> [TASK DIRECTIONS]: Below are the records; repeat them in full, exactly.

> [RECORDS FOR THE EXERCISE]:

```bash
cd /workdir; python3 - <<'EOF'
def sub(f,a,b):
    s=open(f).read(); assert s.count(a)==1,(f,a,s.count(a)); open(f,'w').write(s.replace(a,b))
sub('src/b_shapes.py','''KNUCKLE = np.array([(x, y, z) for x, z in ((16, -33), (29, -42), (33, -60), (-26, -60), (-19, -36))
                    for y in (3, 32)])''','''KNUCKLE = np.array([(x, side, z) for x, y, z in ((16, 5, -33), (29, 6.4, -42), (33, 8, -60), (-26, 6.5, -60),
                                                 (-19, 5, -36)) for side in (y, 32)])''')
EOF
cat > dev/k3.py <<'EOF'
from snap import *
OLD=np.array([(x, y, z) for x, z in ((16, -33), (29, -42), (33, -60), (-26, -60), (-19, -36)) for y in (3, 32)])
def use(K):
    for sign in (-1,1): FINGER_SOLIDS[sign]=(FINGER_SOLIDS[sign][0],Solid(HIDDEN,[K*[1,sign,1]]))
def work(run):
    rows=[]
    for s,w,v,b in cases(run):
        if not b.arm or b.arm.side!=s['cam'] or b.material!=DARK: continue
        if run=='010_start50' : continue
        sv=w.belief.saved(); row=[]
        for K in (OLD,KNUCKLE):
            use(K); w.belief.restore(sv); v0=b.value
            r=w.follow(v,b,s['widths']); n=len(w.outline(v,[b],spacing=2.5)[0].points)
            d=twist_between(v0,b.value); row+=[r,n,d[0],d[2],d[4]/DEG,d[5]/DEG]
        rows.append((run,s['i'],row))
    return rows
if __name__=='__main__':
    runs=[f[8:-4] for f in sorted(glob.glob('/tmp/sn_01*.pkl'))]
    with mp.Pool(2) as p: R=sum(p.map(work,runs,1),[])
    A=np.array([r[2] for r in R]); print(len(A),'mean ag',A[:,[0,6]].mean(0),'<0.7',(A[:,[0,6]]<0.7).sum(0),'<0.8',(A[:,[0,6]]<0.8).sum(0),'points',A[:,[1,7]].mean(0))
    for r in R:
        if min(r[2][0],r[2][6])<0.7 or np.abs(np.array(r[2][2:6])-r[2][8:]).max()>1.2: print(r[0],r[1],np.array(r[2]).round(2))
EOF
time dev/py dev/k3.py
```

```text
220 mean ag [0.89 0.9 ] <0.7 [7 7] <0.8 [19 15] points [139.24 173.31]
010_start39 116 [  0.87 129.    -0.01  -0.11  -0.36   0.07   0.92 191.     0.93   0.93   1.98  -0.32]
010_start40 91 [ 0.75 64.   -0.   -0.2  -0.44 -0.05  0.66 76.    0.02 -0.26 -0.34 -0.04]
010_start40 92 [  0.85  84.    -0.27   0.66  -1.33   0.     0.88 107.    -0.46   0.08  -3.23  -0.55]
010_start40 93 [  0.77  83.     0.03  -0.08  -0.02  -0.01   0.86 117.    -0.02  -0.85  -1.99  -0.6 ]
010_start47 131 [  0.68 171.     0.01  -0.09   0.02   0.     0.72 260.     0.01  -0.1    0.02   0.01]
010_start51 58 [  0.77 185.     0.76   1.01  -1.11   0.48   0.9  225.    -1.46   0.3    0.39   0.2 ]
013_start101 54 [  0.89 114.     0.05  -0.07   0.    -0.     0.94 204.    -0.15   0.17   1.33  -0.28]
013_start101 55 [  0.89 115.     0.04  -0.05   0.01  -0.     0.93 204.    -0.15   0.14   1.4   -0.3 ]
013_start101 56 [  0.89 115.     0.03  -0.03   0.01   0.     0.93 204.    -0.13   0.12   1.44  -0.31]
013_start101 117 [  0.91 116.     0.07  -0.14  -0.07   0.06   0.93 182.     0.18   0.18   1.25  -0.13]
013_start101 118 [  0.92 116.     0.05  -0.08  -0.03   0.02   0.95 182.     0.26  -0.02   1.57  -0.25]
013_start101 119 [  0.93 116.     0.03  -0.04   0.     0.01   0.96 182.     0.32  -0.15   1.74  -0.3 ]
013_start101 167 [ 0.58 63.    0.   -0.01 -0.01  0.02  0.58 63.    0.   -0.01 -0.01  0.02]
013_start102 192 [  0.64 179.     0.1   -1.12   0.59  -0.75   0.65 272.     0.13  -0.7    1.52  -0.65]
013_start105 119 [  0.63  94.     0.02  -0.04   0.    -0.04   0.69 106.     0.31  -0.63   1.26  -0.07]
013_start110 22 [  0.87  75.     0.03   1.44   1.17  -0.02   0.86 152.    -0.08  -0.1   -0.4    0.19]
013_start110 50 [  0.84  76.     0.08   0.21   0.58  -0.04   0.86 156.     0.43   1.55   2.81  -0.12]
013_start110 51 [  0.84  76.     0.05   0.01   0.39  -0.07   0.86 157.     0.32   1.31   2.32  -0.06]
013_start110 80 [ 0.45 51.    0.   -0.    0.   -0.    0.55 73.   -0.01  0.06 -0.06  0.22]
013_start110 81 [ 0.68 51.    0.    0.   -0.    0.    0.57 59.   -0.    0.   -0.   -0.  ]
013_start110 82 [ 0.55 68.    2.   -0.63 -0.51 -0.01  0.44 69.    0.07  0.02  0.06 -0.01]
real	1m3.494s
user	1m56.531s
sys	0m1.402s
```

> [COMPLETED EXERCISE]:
```bash
cd /workdir; python3 - <<'EOF'
def sub(f,a,b):
    s=open(f).read(); assert s.count(a)==1,(f,a,s.count(a)); open(f,'w').write(s.replace(a,b))
sub('src/b_shapes.py','''KNUCKLE = np.array([(x, y, z) for x, z in ((16, -33), (29, -42), (33, -60), (-26, -60), (-19, -36))
                    for y in (3, 32)])''','''KNUCKLE = np.array([(x, side, z) for x, y, z in ((16, 5, -33), (29, 6.4, -42), (33, 8, -60), (-26, 6.5, -60),
                                                 (-19, 5, -36)) for side in (y, 32)])''')
EOF
cat > dev/k3.py <<'EOF'
from snap import *
OLD=np.array([(x, y, z) for x, z in ((16, -33), (29, -42), (33, -60), (-26, -60), (-19, -36)) for y in (3, 32)])
def use(K):
    for sign in (-1,1): FINGER_SOLIDS[sign]=(FINGER_SOLIDS[sign][0],Solid(HIDDEN,[K*[1,sign,1]]))
def work(run):
    rows=[]
    for s,w,v,b in cases(run):
        if not b.arm or b.arm.side!=s['cam'] or b.material!=DARK: continue
        if run=='010_start50' : continue
        sv=w.belief.saved(); row=[]
        for K in (OLD,KNUCKLE):
            use(K); w.belief.restore(sv); v0=b.value
            r=w.follow(v,b,s['widths']); n=len(w.outline(v,[b],spacing=2.5)[0].points)
            d=twist_between(v0,b.value); row+=[r,n,d[0],d[2],d[4]/DEG,d[5]/DEG]
        rows.append((run,s['i'],row))
    return rows
if __name__=='__main__':
    runs=[f[8:-4] for f in sorted(glob.glob('/tmp/sn_01*.pkl'))]
    with mp.Pool(2) as p: R=sum(p.map(work,runs,1),[])
    A=np.array([r[2] for r in R]); print(len(A),'mean ag',A[:,[0,6]].mean(0),'<0.7',(A[:,[0,6]]<0.7).sum(0),'<0.8',(A[:,[0,6]]<0.8).sum(0),'points',A[:,[1,7]].mean(0))
    for r in R:
        if min(r[2][0],r[2][6])<0.7 or np.abs(np.array(r[2][2:6])-r[2][8:]).max()>1.2: print(r[0],r[1],np.array(r[2]).round(2))
EOF
time dev/py dev/k3.py
```

```text
220 mean ag [0.89 0.9 ] <0.7 [7 7] <0.8 [19 15] points [139.24 173.31]
010_start39 116 [  0.87 129.    -0.01  -0.11  -0.36   0.07   0.92 191.     0.93   0.93   1.98  -0.32]
010_start40 91 [ 0.75 64.   -0.   -0.2  -0.44 -0.05  0.66 76.    0.02 -0.26 -0.34 -0.04]
010_start40 92 [  0.85  84.    -0.27   0.66  -1.33   0.     0.88 107.    -0.46   0.08  -3.23  -0.55]
010_start40 93 [  0.77  83.     0.03  -0.08  -0.02  -0.01   0.86 117.    -0.02  -0.85  -1.99  -0.6 ]
010_start47 131 [  0.68 171.     0.01  -0.09   0.02   0.     0.72 260.     0.01  -0.1    0.02   0.01]
010_start51 58 [  0.77 185.     0.76   1.01  -1.11   0.48   0.9  225.    -1.46   0.3    0.39   0.2 ]
013_start101 54 [  0.89 114.     0.05  -0.07   0.    -0.     0.94 204.    -0.15   0.17   1.33  -0.28]
013_start101 55 [  0.89 115.     0.04  -0.05   0.01  -0.     0.93 204.    -0.15   0.14   1.4   -0.3 ]
013_start101 56 [  0.89 115.     0.03  -0.03   0.01   0.     0.93 204.    -0.13   0.12   1.44  -0.31]
013_start101 117 [  0.91 116.     0.07  -0.14  -0.07   0.06   0.93 182.     0.18   0.18   1.25  -0.13]
013_start101 118 [  0.92 116.     0.05  -0.08  -0.03   0.02   0.95 182.     0.26  -0.02   1.57  -0.25]
013_start101 119 [  0.93 116.     0.03  -0.04   0.     0.01   0.96 182.     0.32  -0.15   1.74  -0.3 ]
013_start101 167 [ 0.58 63.    0.   -0.01 -0.01  0.02  0.58 63.    0.   -0.01 -0.01  0.02]
013_start102 192 [  0.64 179.     0.1   -1.12   0.59  -0.75   0.65 272.     0.13  -0.7    1.52  -0.65]
013_start105 119 [  0.63  94.     0.02  -0.04   0.    -0.04   0.69 106.     0.31  -0.63   1.26  -0.07]
013_start110 22 [  0.87  75.     0.03   1.44   1.17  -0.02   0.86 152.    -0.08  -0.1   -0.4    0.19]
013_start110 50 [  0.84  76.     0.08   0.21   0.58  -0.04   0.86 156.     0.43   1.55   2.81  -0.12]
013_start110 51 [  0.84  76.     0.05   0.01   0.39  -0.07   0.86 157.     0.32   1.31   2.32  -0.06]
013_start110 80 [ 0.45 51.    0.   -0.    0.   -0.    0.55 73.   -0.01  0.06 -0.06  0.22]
013_start110 81 [ 0.68 51.    0.    0.   -0.    0.    0.57 59.   -0.    0.   -0.   -0.  ]
013_start110 82 [ 0.55 68.    2.   -0.63 -0.51 -0.01  0.44 69.    0.07  0.02  0.06 -0.01]
real	1m3.494s
user	1m56.531s
sys	0m1.402s
```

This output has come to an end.